POLITICS

Corruption is a phenomenon that sticks to those in power, DNA head says

In an interview with Mediafax, Daniel Morar, Chief Prosecutor of the National Anti-Corruption Directorate (DNA), whose term in office is due to expire August 12, holds that “corruption is a phenomenon that sticks to those in power, who hold the levers of power and those who have a say on how the state budget is used.” If it’s to look at recent sentences, and I’m talking the sentences in the first pat of 2012, we see that those who went behind bars early this year are from all the three large parties in Romania.  And we have five – two ministers, one state secretary, two MPs – and they all come from all the political parties,” the DNA head says, in whose view, the, DNA found its identity, is praised, and he is hopeful nothing wrong will happen to this institution after his departure, as he has no reason why something good should get changed. Morar maintains that, unfortunately, during the past couple of years, corruption is mainly combated thru criminal law means, which is inefficient, given the phenomenon is more widespread than prosecutors and police could cope with.

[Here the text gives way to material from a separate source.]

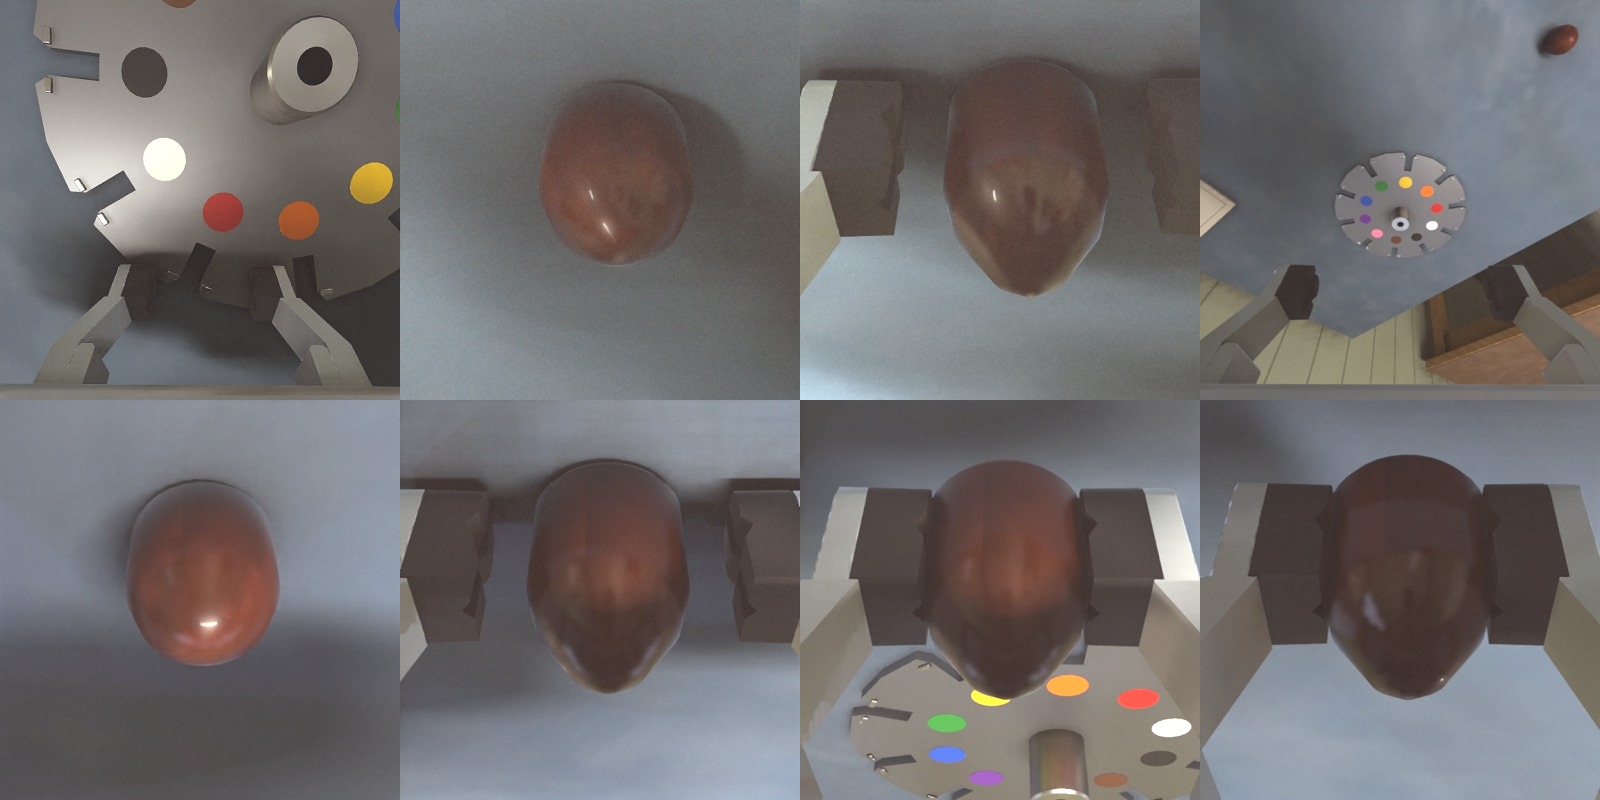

Also, the DNA head considers that judges look all too much at political changes or think and accept to too great an extent the belief that a juridical institution depends on politicians. “Eventually, it is obvious that political decision makers influence the way a criminal investigation is carried out, by pure and simple changing a law, so on and so forth, by providing financing or not. However, I believe that magistrates should be more concerned about what happens within the system and take into account that, eventually, all the penal investigations, if we refer to penal justice alone, are conducted by prosecutors and judicial police officers, yet they are subordinated to prosecutors,” Morar said during the interview.The DNA chief prosecutor says: “I don’t understand those colleagues or former colleagues who are trying – aside from a certain case – to obtain positions thru non-transparent negotiations.” “It is normal for the proceedings to be transparent, it’s normal for the Superior Council of Magistracy (CSM) too, to see you, the minister as well so the president could decide based on well-established criteria, and mainly on the basis of a CV and those negotiations shouldn’t be made in restaurants or the catacombs of their juridical life,” the DNA head warned.